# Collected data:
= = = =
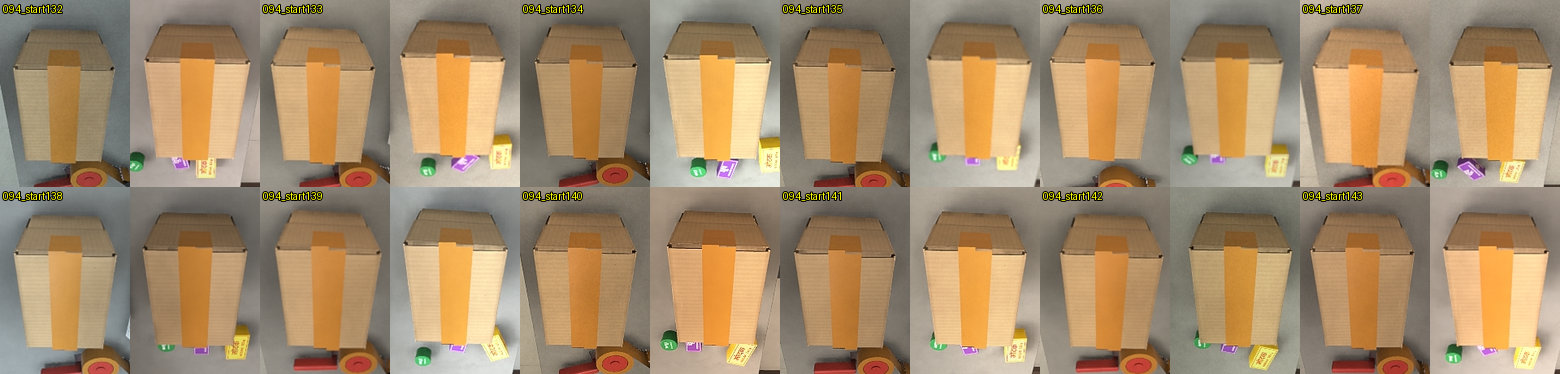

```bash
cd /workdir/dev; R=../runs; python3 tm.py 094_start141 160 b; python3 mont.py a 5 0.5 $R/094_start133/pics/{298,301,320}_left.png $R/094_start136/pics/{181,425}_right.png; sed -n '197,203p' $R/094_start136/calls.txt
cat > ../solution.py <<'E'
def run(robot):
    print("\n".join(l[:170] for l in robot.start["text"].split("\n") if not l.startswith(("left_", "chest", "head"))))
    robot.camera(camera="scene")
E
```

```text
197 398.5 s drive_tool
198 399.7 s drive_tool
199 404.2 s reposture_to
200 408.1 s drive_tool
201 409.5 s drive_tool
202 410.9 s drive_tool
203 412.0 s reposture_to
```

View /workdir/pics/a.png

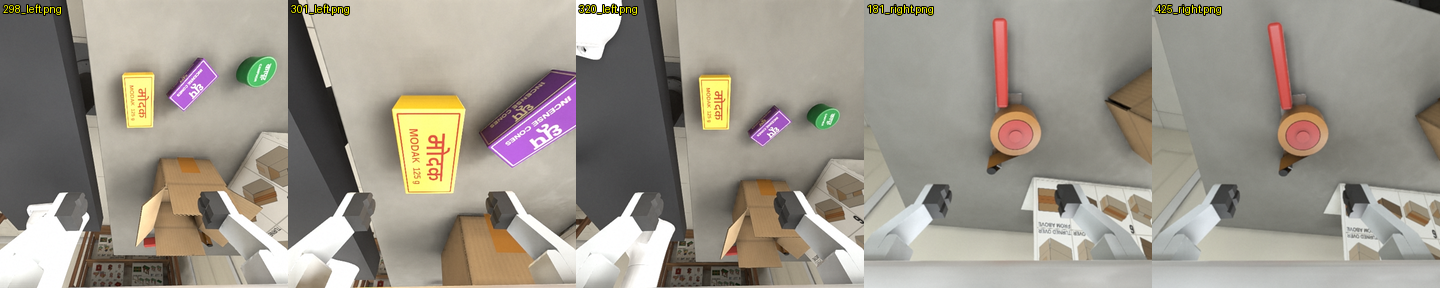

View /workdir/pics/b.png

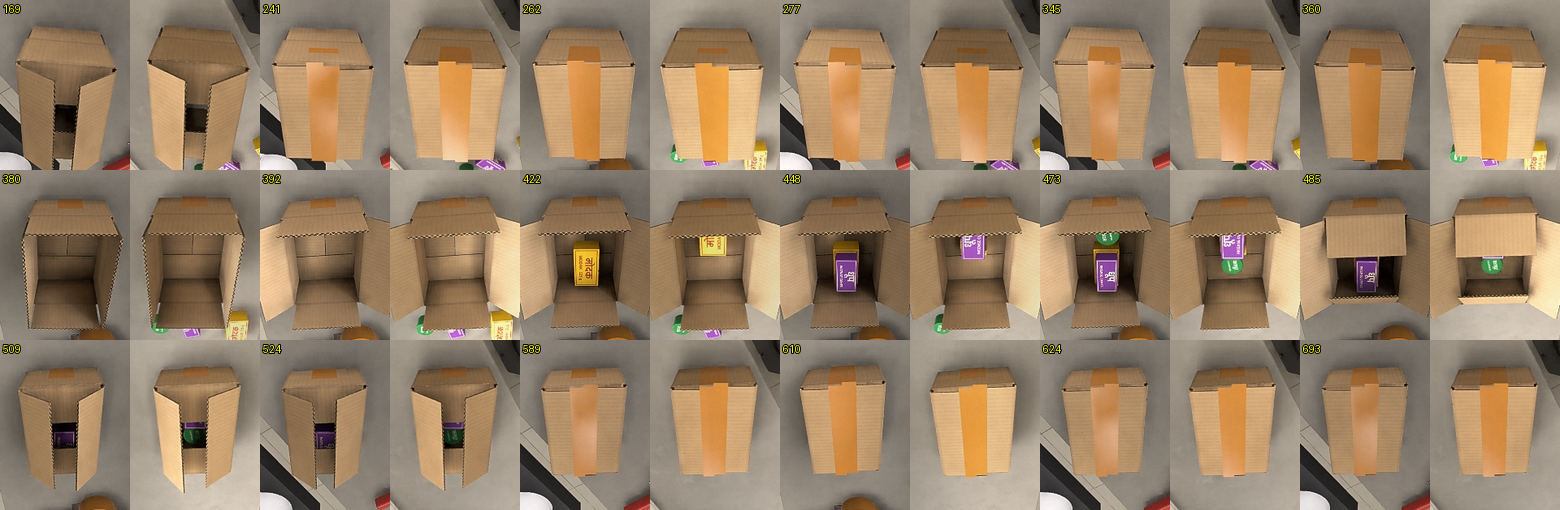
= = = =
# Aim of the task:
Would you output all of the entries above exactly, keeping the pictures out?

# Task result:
```bash
cd /workdir/dev; R=../runs; python3 tm.py 094_start141 160 b; python3 mont.py a 5 0.5 $R/094_start133/pics/{298,301,320}_left.png $R/094_start136/pics/{181,425}_right.png; sed -n '197,203p' $R/094_start136/calls.txt
cat > ../solution.py <<'E'
def run(robot):
    print("\n".join(l[:170] for l in robot.start["text"].split("\n") if not l.startswith(("left_", "chest", "head"))))
    robot.camera(camera="scene")
E
```

```text
197 398.5 s drive_tool
198 399.7 s drive_tool
199 404.2 s reposture_to
200 408.1 s drive_tool
201 409.5 s drive_tool
202 410.9 s drive_tool
203 412.0 s reposture_to
```

View /workdir/pics/a.png


View /workdir/pics/b.png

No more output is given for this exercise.